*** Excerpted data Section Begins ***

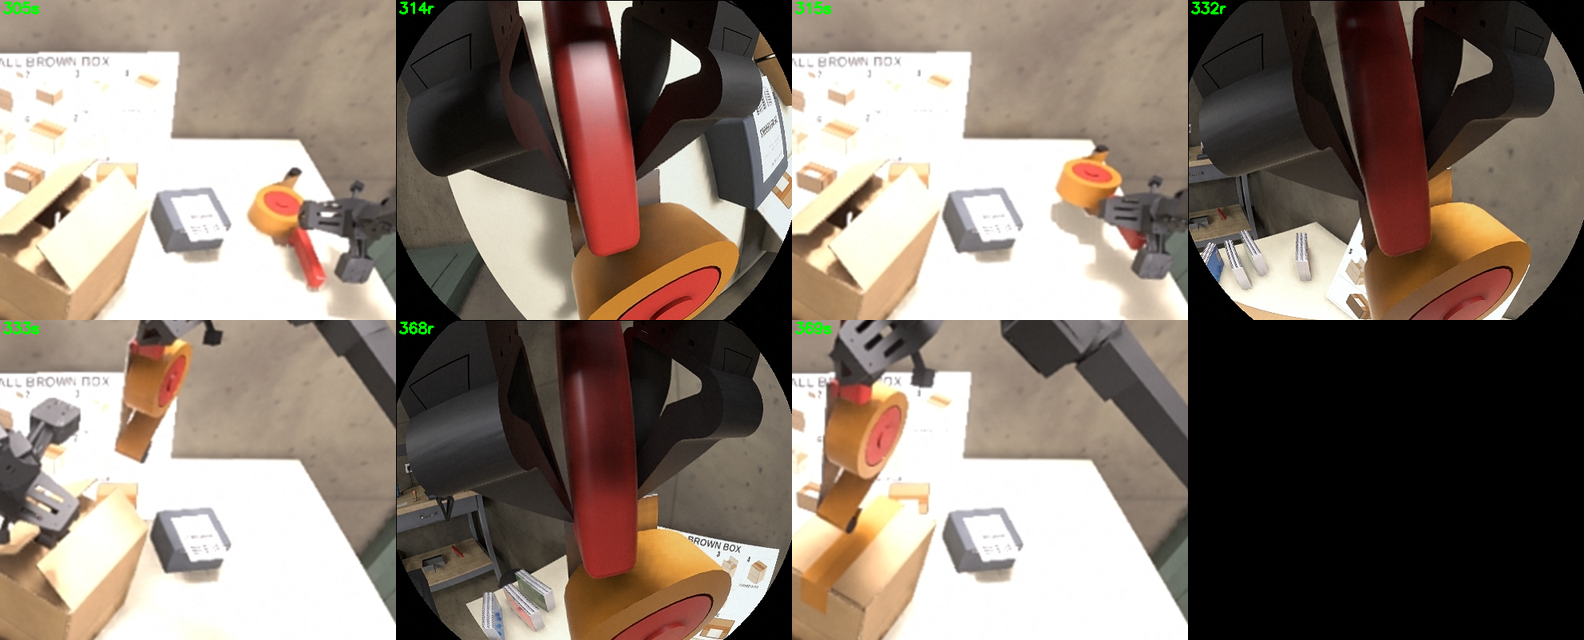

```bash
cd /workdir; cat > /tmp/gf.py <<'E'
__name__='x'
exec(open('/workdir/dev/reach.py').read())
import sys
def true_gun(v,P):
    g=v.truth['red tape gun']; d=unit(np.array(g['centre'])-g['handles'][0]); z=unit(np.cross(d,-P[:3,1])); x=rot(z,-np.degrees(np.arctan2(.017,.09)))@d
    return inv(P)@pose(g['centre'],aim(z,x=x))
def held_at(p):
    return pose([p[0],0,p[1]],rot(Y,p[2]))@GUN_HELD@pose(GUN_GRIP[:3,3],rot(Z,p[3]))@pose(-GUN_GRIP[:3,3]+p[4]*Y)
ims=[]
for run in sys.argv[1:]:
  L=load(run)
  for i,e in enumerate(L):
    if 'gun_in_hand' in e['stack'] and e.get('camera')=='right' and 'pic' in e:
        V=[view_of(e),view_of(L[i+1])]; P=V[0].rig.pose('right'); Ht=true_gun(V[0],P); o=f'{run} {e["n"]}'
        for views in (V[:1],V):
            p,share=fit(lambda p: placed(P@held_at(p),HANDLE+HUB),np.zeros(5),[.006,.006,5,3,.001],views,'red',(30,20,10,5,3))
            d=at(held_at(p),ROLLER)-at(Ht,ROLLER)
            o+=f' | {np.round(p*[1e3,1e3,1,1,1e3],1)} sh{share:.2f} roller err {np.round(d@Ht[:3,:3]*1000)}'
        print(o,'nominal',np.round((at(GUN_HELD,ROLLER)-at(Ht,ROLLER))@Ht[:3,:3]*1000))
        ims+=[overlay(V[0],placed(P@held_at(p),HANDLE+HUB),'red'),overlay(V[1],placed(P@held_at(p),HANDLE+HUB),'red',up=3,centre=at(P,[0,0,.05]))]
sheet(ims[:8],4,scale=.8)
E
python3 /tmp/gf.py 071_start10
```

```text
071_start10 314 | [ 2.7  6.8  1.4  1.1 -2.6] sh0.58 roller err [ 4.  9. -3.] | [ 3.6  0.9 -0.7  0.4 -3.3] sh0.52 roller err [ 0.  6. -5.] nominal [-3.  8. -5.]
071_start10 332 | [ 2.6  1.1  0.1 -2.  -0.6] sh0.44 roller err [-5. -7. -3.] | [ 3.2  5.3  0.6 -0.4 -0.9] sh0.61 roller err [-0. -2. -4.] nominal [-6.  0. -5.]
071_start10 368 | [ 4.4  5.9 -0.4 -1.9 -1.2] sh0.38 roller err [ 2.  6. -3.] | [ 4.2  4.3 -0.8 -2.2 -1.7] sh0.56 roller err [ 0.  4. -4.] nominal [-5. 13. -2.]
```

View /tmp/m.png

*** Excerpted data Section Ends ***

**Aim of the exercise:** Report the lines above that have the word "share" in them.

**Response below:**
            p,share=fit(lambda p: placed(P@held_at(p),HANDLE+HUB),np.zeros(5),[.006,.006,5,3,.001],views,'red',(30,20,10,5,3))
            o+=f' | {np.round(p*[1e3,1e3,1,1,1e3],1)} sh{share:.2f} roller err {np.round(d@Ht[:3,:3]*1000)}'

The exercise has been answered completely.